As she sat there waiting for him. She wondered what they would actually end up talking about after such a long time. She’d got as far as planning on them meeting, and worrying about if it work, but had stopped short of working out what it would be that they would discuss once they got there.

He ambled back to the table.
“So you figured it out did you,” she said.
“Yeah, we’ll it’s ‘mush’ isn’t it. Although the fact that I’ve made it here lets you know that I guess.” He grinned. And then he looked a bit more serious before going on, “I can’t believe it’s been so many years and we’re still setting each other clues like this.”
“Yeah, it’s weird isn’t it”.
“Here’s one, ‘Overloaded Postman'”.
“Oooh, um how many letters…”
“Loads.”

They both laughed at the silly joke and it lightened the atmosphere a little further.

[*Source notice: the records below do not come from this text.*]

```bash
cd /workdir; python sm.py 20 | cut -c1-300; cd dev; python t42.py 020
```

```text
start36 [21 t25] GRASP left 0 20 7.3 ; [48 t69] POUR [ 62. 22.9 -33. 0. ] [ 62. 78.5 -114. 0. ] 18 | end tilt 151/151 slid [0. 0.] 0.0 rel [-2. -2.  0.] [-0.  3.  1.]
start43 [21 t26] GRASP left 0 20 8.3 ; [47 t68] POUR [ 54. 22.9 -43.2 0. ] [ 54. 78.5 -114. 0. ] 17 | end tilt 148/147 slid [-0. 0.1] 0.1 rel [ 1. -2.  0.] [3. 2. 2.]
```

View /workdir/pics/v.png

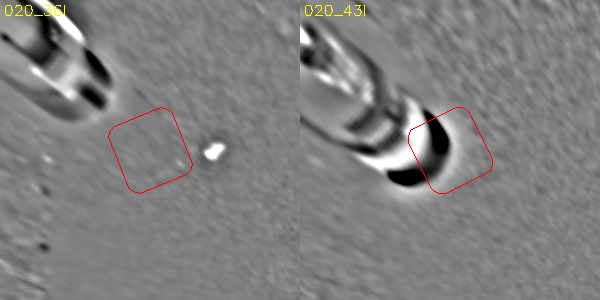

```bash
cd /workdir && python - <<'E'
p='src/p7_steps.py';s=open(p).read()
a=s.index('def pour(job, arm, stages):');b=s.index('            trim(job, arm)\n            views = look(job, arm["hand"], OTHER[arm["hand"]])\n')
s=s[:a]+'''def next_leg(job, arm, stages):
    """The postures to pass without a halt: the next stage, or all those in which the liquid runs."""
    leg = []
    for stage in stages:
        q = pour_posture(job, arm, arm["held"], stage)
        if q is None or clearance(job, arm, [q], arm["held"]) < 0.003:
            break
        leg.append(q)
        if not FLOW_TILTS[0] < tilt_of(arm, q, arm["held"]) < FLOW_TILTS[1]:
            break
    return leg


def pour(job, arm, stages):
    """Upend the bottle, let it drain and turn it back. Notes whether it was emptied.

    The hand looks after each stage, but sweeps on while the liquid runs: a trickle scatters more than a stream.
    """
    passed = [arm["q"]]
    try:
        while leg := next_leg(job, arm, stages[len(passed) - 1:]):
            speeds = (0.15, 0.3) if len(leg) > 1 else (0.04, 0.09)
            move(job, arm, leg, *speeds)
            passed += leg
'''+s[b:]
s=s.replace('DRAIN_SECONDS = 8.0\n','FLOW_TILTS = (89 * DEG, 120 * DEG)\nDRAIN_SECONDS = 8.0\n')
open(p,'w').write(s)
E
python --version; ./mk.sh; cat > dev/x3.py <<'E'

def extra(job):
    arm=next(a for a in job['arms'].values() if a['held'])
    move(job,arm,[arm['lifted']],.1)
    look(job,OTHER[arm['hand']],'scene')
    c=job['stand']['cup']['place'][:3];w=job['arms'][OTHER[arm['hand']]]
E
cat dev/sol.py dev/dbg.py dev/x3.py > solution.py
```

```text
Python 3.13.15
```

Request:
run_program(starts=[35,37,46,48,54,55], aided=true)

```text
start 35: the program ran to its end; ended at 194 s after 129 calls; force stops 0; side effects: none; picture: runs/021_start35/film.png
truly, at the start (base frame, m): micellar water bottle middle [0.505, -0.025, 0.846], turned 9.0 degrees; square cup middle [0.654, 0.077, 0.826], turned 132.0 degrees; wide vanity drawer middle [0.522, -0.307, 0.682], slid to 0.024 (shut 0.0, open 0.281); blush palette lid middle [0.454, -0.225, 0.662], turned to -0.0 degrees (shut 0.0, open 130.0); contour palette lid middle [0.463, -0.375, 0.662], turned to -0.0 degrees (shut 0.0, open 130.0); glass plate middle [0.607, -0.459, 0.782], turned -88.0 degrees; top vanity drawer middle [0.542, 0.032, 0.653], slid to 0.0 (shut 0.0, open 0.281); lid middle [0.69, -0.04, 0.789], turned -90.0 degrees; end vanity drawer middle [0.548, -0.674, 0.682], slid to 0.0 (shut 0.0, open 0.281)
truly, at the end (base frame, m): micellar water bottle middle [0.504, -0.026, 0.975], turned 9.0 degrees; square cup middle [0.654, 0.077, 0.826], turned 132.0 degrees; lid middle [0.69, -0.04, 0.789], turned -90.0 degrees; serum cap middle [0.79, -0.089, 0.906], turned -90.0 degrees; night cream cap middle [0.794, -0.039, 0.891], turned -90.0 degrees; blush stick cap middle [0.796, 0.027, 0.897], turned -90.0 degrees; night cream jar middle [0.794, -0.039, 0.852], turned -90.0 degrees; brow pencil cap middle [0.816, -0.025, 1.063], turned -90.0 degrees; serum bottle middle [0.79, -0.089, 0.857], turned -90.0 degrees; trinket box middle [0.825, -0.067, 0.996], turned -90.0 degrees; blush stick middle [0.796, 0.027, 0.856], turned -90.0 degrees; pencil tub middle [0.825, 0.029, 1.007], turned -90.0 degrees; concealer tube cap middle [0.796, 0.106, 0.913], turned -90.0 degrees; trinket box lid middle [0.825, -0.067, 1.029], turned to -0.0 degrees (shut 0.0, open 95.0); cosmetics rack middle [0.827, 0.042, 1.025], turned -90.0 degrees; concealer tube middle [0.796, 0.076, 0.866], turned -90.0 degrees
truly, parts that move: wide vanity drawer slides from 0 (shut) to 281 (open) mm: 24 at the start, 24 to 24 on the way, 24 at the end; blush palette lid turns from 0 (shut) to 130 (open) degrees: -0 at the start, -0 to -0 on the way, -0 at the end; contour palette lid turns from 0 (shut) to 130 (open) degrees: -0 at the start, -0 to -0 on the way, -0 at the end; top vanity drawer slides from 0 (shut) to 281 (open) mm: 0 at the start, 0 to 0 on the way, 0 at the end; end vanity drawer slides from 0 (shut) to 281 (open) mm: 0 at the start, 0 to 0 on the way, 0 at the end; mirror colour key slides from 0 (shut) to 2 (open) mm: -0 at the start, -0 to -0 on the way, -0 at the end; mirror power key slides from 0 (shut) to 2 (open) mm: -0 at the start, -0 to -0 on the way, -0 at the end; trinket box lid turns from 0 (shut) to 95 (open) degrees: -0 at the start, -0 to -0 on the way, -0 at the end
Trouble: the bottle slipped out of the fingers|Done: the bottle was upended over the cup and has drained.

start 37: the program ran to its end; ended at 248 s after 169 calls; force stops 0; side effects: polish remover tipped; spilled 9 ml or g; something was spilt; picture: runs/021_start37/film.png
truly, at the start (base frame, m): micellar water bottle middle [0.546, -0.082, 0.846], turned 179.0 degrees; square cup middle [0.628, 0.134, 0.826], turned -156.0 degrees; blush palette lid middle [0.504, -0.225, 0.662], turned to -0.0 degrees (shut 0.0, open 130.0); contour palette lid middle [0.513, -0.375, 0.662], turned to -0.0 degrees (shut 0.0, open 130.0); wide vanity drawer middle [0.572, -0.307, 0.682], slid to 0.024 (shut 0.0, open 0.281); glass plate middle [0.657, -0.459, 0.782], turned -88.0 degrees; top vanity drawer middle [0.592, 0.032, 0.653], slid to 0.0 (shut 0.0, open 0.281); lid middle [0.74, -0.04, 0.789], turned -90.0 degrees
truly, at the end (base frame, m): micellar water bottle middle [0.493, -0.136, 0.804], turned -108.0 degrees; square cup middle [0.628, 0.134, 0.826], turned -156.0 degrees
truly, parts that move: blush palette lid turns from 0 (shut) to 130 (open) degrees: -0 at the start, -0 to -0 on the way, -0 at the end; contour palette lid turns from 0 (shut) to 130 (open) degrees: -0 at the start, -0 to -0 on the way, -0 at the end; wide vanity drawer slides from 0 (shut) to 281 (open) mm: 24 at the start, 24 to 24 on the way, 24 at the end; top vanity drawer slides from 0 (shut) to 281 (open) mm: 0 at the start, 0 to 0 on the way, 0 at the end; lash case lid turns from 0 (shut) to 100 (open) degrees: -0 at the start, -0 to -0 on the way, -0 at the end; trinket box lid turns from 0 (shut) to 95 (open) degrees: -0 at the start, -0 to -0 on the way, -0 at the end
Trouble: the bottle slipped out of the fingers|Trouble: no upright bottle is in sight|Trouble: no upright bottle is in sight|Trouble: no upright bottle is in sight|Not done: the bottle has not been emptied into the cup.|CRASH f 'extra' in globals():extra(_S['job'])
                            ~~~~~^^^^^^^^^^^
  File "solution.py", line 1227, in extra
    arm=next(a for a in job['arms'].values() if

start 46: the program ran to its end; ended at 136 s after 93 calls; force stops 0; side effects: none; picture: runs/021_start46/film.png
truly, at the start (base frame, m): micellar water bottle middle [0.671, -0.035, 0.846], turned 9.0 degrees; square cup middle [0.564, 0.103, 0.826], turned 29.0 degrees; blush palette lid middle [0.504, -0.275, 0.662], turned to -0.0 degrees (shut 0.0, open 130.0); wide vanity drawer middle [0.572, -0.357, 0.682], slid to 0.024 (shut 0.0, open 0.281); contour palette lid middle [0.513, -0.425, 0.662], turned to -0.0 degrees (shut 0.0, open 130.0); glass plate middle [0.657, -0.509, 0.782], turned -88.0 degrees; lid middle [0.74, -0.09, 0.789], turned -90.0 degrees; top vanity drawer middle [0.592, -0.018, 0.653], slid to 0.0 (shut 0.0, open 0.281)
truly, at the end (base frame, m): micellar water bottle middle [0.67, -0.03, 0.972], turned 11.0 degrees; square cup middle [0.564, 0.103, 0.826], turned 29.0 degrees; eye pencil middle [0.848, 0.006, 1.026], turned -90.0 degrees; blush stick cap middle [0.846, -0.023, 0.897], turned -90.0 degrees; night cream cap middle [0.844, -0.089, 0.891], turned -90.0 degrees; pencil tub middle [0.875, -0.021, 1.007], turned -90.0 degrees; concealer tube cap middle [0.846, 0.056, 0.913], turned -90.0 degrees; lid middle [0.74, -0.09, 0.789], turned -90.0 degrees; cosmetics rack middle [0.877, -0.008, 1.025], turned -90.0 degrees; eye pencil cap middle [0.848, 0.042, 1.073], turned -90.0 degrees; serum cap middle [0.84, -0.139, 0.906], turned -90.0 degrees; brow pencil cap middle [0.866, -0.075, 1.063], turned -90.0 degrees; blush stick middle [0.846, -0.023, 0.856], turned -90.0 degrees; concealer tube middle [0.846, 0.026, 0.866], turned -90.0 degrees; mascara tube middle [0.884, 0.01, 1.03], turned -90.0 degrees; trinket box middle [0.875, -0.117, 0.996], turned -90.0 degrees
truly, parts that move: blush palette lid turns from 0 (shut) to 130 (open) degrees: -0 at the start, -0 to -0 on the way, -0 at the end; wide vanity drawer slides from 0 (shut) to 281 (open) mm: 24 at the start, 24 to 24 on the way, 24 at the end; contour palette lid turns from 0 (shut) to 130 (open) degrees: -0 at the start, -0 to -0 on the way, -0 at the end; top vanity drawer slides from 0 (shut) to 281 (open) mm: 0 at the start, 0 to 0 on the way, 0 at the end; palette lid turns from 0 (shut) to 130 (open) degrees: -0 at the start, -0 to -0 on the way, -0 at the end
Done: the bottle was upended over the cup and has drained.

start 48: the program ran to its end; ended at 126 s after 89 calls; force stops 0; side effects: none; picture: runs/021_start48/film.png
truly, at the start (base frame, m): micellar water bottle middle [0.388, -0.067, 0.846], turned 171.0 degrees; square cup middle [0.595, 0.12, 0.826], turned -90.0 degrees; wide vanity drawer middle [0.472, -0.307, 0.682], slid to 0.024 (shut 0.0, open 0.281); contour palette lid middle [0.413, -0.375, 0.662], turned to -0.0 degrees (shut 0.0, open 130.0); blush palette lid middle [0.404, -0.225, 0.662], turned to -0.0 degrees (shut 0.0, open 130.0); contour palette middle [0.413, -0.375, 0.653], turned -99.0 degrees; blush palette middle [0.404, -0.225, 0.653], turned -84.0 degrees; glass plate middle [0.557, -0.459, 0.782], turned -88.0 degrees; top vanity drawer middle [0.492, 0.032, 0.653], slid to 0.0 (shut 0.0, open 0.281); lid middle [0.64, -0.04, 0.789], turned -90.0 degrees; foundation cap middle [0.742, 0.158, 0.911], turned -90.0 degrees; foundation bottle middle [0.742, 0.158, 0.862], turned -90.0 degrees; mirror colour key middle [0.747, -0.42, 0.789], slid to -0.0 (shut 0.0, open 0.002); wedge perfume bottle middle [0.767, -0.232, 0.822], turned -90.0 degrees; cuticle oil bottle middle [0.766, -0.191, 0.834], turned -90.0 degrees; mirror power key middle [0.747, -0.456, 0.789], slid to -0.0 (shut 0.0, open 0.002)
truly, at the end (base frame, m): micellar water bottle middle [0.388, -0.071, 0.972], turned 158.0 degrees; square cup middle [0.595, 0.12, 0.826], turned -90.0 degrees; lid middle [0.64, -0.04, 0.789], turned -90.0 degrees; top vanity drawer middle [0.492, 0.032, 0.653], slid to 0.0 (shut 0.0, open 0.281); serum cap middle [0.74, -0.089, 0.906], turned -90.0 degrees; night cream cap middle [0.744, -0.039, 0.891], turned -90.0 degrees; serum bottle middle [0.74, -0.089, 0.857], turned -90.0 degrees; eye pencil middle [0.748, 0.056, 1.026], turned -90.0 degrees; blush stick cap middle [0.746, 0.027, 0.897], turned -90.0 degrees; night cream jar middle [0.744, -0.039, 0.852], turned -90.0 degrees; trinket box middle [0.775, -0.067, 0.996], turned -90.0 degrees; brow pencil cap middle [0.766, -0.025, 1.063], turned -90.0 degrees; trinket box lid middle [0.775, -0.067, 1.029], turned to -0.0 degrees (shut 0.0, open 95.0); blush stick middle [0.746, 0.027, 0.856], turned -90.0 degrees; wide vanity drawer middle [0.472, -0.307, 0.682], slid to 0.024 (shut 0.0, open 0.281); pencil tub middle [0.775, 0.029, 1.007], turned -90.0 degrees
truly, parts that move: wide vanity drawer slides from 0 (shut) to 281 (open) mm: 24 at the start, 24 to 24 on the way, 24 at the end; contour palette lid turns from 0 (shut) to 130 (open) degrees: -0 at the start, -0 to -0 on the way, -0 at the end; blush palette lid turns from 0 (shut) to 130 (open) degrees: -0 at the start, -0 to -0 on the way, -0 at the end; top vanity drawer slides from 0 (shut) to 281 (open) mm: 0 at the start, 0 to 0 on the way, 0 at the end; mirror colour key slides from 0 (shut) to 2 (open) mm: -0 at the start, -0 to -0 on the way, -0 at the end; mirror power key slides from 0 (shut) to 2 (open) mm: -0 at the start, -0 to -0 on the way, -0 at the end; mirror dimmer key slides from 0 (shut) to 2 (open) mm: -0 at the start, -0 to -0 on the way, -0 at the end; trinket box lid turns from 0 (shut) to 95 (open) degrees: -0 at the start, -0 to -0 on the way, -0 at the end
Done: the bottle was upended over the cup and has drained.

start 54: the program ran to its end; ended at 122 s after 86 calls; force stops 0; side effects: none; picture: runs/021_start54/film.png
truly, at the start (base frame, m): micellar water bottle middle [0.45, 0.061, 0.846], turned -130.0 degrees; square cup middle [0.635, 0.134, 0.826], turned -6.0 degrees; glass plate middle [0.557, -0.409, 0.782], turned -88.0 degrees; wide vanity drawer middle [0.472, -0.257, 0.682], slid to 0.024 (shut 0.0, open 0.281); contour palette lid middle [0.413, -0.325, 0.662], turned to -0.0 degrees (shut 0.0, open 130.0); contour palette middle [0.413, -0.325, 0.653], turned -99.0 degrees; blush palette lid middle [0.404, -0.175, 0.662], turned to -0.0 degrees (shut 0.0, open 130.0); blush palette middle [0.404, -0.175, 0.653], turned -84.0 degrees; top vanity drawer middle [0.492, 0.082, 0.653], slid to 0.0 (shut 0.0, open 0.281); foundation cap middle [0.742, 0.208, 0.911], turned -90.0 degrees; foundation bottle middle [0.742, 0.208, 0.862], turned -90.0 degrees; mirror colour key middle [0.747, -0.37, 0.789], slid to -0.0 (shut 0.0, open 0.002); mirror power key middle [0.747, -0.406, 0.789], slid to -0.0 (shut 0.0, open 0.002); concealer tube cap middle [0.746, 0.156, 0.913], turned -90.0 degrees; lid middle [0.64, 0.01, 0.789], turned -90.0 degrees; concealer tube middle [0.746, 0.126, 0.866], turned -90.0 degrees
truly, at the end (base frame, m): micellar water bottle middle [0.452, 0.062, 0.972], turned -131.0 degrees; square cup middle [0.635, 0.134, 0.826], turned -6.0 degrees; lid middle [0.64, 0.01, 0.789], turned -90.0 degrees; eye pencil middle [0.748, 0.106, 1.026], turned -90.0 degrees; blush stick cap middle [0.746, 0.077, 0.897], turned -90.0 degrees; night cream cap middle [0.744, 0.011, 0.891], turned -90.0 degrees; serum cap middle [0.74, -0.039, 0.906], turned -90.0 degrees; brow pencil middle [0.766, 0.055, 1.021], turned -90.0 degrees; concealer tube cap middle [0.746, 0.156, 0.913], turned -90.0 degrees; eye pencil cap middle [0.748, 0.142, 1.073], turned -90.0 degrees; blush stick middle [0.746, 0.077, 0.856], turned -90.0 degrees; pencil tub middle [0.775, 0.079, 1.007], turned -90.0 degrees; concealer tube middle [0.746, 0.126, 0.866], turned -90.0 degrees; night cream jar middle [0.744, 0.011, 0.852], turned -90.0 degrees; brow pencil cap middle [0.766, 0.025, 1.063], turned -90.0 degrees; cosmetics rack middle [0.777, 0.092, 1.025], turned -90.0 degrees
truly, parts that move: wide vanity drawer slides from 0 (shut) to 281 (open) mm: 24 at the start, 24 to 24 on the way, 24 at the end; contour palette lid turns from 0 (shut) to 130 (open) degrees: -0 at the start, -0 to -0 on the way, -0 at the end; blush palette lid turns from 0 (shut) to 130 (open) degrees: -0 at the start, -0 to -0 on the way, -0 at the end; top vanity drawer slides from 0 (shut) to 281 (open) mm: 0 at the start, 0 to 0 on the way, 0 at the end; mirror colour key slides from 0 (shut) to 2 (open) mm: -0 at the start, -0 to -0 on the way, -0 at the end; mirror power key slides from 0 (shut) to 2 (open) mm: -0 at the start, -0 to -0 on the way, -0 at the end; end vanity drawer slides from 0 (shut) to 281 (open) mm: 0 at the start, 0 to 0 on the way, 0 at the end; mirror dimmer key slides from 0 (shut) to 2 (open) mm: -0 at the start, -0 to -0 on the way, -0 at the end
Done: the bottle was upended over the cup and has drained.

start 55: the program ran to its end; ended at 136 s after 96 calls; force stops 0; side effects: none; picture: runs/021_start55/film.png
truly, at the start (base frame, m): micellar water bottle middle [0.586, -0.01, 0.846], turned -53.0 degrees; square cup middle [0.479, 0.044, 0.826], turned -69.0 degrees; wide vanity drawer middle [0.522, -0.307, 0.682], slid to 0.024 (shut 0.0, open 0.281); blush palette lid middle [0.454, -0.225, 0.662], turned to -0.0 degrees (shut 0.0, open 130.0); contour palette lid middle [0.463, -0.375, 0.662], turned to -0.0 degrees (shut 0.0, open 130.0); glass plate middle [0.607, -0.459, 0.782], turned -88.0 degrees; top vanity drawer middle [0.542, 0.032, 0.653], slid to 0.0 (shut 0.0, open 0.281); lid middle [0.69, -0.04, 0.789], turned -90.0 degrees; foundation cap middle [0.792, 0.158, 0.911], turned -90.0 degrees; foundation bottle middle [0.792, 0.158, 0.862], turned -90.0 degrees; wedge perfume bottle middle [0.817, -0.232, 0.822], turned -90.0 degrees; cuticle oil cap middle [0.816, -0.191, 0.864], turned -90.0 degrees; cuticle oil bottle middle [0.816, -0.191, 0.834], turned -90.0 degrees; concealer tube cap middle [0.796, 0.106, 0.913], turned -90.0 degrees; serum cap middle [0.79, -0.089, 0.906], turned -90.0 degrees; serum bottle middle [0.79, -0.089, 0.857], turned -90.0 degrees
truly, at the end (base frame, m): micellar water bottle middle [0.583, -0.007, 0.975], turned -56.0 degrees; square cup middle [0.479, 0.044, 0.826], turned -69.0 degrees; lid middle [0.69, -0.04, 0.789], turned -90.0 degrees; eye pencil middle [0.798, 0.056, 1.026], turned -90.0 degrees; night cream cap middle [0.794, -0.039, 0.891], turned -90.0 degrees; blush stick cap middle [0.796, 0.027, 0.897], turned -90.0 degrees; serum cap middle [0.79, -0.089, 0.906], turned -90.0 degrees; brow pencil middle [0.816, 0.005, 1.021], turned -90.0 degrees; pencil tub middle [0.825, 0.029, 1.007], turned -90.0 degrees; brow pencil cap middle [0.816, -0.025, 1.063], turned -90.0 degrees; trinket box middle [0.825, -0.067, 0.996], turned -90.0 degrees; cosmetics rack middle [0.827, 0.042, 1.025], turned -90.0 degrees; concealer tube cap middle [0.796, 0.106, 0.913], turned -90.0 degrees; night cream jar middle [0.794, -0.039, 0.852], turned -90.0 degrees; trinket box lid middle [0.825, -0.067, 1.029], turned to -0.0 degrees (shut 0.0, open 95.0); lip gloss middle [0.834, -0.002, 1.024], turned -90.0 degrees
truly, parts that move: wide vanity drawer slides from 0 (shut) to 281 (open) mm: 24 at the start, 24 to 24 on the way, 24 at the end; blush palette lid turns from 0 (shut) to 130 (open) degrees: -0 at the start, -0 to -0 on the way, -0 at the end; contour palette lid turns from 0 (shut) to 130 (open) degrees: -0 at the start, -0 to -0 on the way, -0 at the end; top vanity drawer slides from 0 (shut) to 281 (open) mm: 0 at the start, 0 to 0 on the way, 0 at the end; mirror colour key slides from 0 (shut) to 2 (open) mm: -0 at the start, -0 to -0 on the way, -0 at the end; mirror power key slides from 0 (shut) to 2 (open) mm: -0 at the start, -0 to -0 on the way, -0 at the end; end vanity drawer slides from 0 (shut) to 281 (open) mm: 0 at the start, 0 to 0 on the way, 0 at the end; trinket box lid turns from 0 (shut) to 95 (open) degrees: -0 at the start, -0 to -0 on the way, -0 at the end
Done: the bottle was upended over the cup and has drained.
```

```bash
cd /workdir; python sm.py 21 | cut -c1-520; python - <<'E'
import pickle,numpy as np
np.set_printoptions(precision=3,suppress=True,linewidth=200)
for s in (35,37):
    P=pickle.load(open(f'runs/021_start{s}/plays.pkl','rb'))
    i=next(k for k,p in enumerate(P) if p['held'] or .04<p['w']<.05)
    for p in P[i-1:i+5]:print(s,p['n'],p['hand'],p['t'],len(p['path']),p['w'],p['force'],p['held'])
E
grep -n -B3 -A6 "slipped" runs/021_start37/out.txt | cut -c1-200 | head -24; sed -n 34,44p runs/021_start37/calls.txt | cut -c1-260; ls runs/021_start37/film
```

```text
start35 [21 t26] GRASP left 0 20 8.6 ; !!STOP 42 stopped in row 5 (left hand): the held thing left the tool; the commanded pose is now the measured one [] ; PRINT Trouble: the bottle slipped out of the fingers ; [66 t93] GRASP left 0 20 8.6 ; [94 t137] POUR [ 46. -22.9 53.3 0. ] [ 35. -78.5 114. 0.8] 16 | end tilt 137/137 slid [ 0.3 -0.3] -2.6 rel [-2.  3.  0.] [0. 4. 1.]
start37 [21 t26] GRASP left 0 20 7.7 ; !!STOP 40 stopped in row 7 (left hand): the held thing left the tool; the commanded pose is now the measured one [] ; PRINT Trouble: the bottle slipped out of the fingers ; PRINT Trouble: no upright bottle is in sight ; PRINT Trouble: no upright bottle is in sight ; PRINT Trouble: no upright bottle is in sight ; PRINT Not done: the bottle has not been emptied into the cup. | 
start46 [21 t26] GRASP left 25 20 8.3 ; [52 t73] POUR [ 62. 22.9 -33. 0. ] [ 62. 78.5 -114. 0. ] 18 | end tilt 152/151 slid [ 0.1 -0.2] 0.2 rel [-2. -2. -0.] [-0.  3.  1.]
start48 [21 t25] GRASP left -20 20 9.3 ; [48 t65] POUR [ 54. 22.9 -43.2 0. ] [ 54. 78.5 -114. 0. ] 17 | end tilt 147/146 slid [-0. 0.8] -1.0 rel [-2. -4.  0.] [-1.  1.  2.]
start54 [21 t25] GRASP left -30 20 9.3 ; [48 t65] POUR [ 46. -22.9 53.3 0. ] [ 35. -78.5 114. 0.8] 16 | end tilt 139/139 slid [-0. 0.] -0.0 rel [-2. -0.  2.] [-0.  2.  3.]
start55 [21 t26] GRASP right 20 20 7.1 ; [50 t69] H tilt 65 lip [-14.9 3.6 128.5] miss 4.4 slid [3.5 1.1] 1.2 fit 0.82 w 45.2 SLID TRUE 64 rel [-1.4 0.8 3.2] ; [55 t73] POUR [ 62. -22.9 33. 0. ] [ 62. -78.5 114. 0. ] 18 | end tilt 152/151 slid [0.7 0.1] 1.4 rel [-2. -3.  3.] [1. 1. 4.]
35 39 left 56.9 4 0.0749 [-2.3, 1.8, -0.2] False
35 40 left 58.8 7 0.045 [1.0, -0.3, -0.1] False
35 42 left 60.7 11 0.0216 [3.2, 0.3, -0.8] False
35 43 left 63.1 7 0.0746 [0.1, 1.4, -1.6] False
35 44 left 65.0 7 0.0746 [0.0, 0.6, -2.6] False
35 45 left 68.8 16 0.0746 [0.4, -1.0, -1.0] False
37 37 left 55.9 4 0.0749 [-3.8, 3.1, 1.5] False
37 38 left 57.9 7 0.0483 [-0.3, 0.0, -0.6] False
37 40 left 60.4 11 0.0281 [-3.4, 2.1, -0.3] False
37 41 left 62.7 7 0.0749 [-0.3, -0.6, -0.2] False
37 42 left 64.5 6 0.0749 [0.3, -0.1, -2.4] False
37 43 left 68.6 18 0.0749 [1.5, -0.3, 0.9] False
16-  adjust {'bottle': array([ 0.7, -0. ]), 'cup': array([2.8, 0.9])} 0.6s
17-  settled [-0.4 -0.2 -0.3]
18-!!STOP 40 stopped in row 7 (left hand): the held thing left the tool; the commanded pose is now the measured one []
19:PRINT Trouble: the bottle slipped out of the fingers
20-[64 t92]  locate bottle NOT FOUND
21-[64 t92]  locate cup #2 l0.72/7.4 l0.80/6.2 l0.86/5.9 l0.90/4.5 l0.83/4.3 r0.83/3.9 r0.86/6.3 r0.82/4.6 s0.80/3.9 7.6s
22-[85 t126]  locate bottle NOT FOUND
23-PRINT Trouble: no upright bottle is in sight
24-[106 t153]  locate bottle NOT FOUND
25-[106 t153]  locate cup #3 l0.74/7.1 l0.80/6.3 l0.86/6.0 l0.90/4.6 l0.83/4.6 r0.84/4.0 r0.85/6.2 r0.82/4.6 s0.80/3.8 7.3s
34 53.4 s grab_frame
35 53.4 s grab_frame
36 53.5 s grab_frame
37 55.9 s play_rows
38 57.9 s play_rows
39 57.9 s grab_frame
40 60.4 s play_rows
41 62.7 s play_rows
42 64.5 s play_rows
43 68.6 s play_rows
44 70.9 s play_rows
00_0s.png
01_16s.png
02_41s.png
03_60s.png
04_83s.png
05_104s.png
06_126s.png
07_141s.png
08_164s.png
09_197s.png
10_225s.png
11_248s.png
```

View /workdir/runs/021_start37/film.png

“So,” Jenny said getting down to it, “are you doing anything for Christmas”?
“No. Not really.”
“What does that mean?”
“Well it means that I haven’t really planned anything. I’ve got some food sorted out – sort of.”
“Ah,” she said.
“What about you?” he looked up and made eye contact for the first time in a few moments.
“Well I’ve got all the food sorted out but I haven’t got anyone to share it with.”
“You know you really hurt me before.”
“I know.”
“And I’ve not really dealt with that.”
“Okay. If you don’t want to come that’s fine.”
“No,” he said, “I’d love to come but…”
“What is it?”
“Well, if I come you have to promise me that you don’t ever do that again. It’s now or never for committing to me.”
“I can do that, I’ve always loved you since the moment we first met. I was just confused I think. I won’t hurt you again.”
“Okay.”

Tom sat there thinking for a moment and then finally said, “Pixel”.
“What’s that?”, Jenny asked.
“That’s what this is as a clue. A ‘Point of resolution (5)’.”
“It is, but Tom.”
“What?”
“No more games now. This has got to be real this time.”